On going "way" overdue.

10.01.2014

I've never been pregnant this long. Although with every pregnancy I've had, I've been able to say that. I  have a very clear trend going here. Every baby comes later than the one before.

My first came fast, on his own, a couple of weeks early or so. We weren't expecting it as I'd always been told first time mamas tend to go pretty overdue. But it was a welcome surprise because he was healthy and 8lbs, 1oz, so nothing to worry about there!

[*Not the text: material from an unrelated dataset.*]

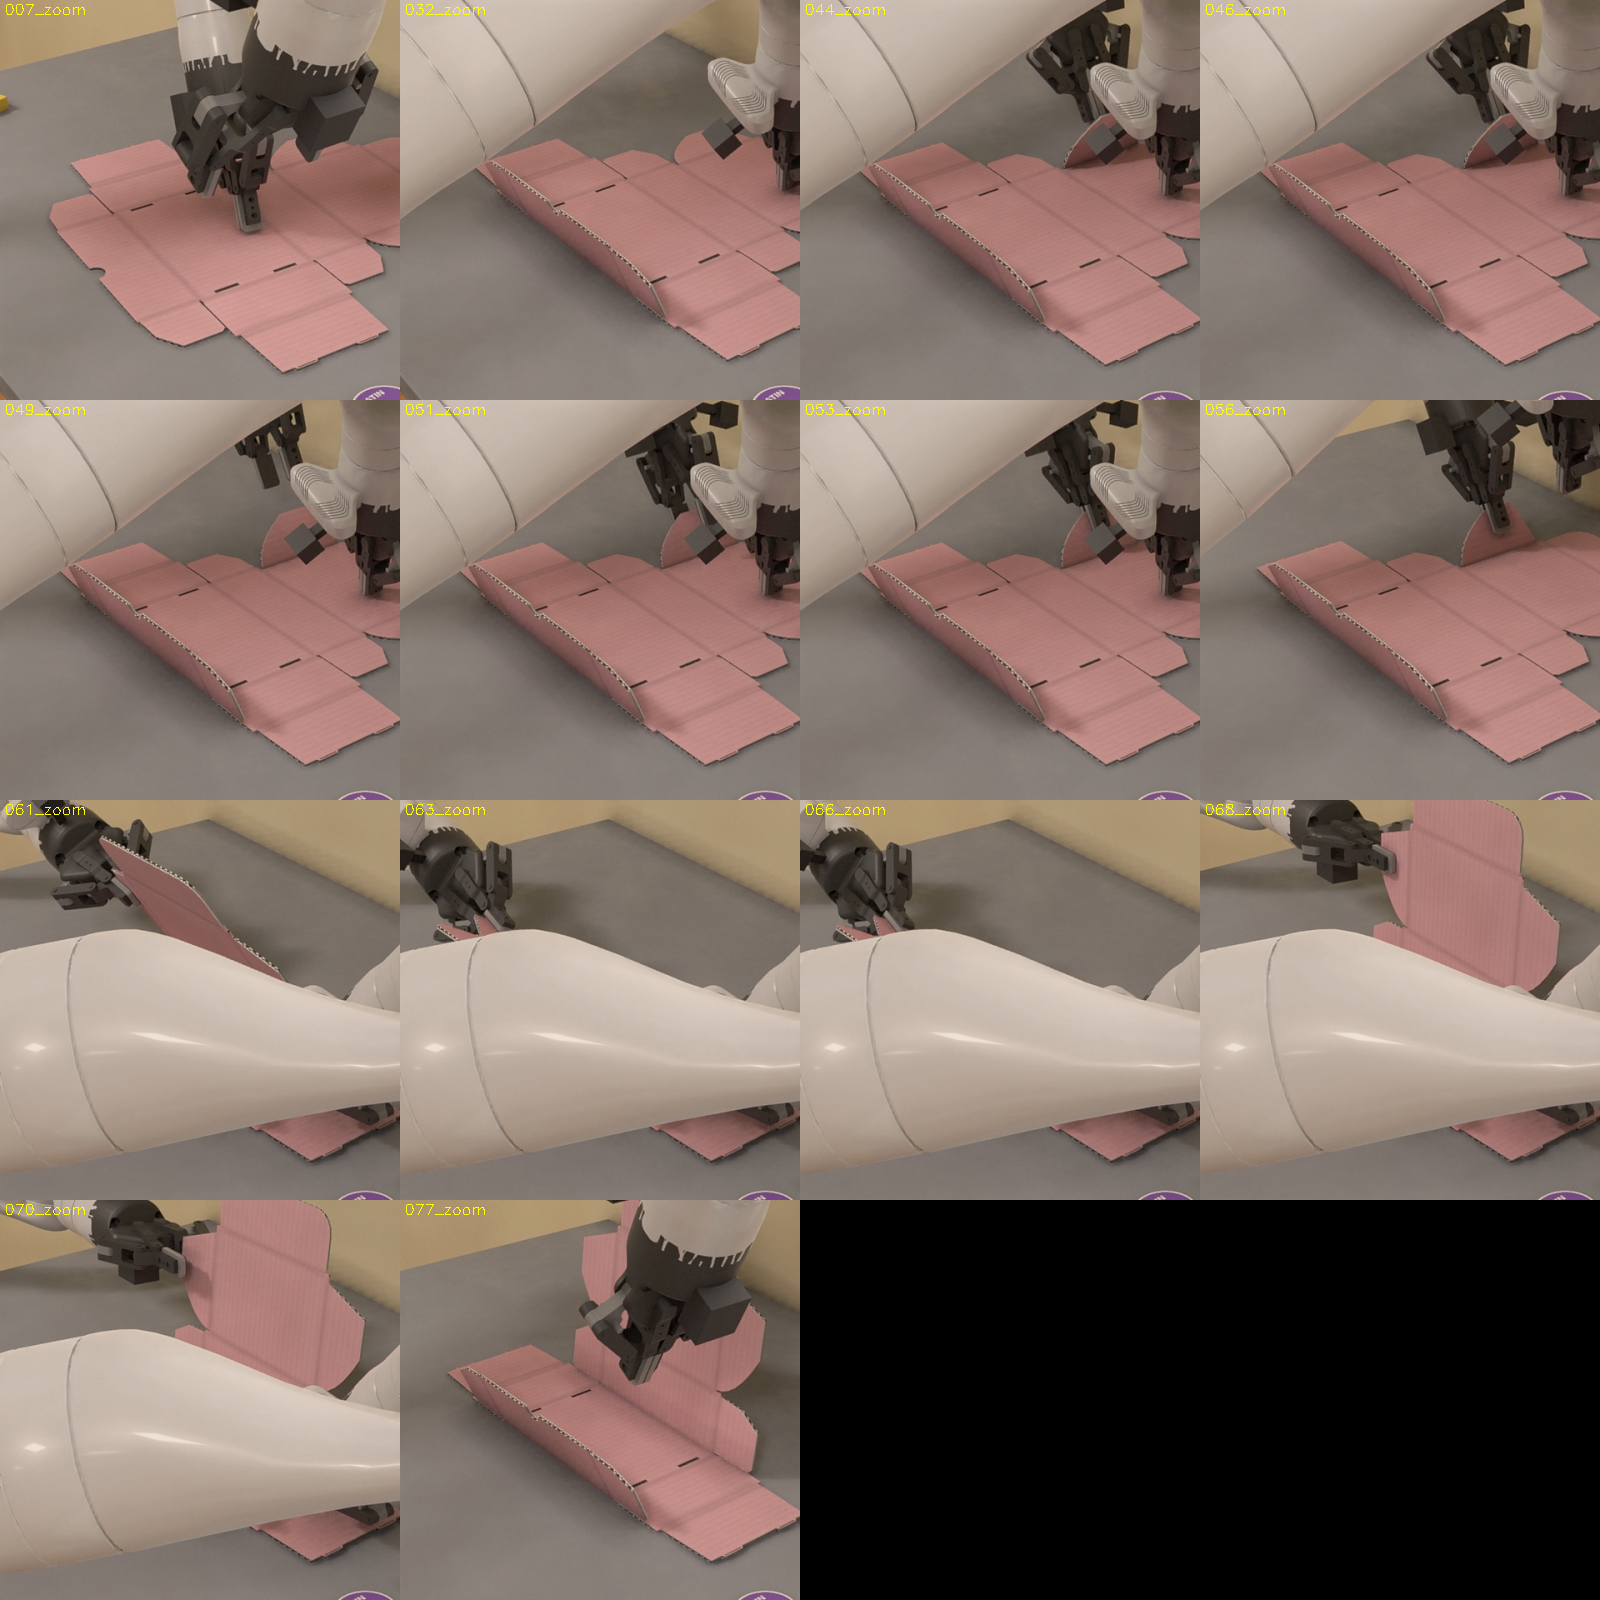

My second, my daughter, was a different story. At 36 weeks, they checked my cervix because I'd been having a lot of prodromal labor. I was already 3cm dilated and though I can't remember for sure what my effacement was, it was a lot. Maybe 75%? The doctor's exact words were, "Any day now...don't travel for Christmas." Almost four more weeks went by after that with no baby. Each week, I was further dilated, until a few days before my due date I was sitting at 6cm dilated, totally effaced with no baby. I was partially exhausted by the nightly prodromal labor that would often last for hours, and partially scared of their warnings that if I wasn't induced, baby would come before I could make it to the hospital, so I agreed, a few days shy of her due date, to allow them to break my water rather than use pitocin. They weren't thrilled about taking that route, but they said if I came in when I was having consistent contractions that they could pick up on the monitor, they would allow me to go that route instead of the meds, and even though it was still out of my comfort zone, I felt like I was favorable for that sort of induction and that it was a safer/more natural option than drugs. So I did, and they broke my water, and she came fast and furiously an hour later. Though it went mostly fine (she had problems breathing and they did have to take her away, probably because it was such a crazy fast labor, but I'll never know), I have always regretted forcing her out. Babies stay in the womb for a reason, and for most of us, it's because they still need to be there. There are definitely cases in which baby is safer outside the womb than inside, but those are the exception, not the norm, and can usually be picked up from Biophysical Profiles and Non-Stress Tests, which are standard procedures when you pass your due date. I have no idea when Adalyn would have finally decided to come on her own, but it's not that crazy to think she might have stayed in there another week or two. I have a history of walking around pretty dilated for long periods of time.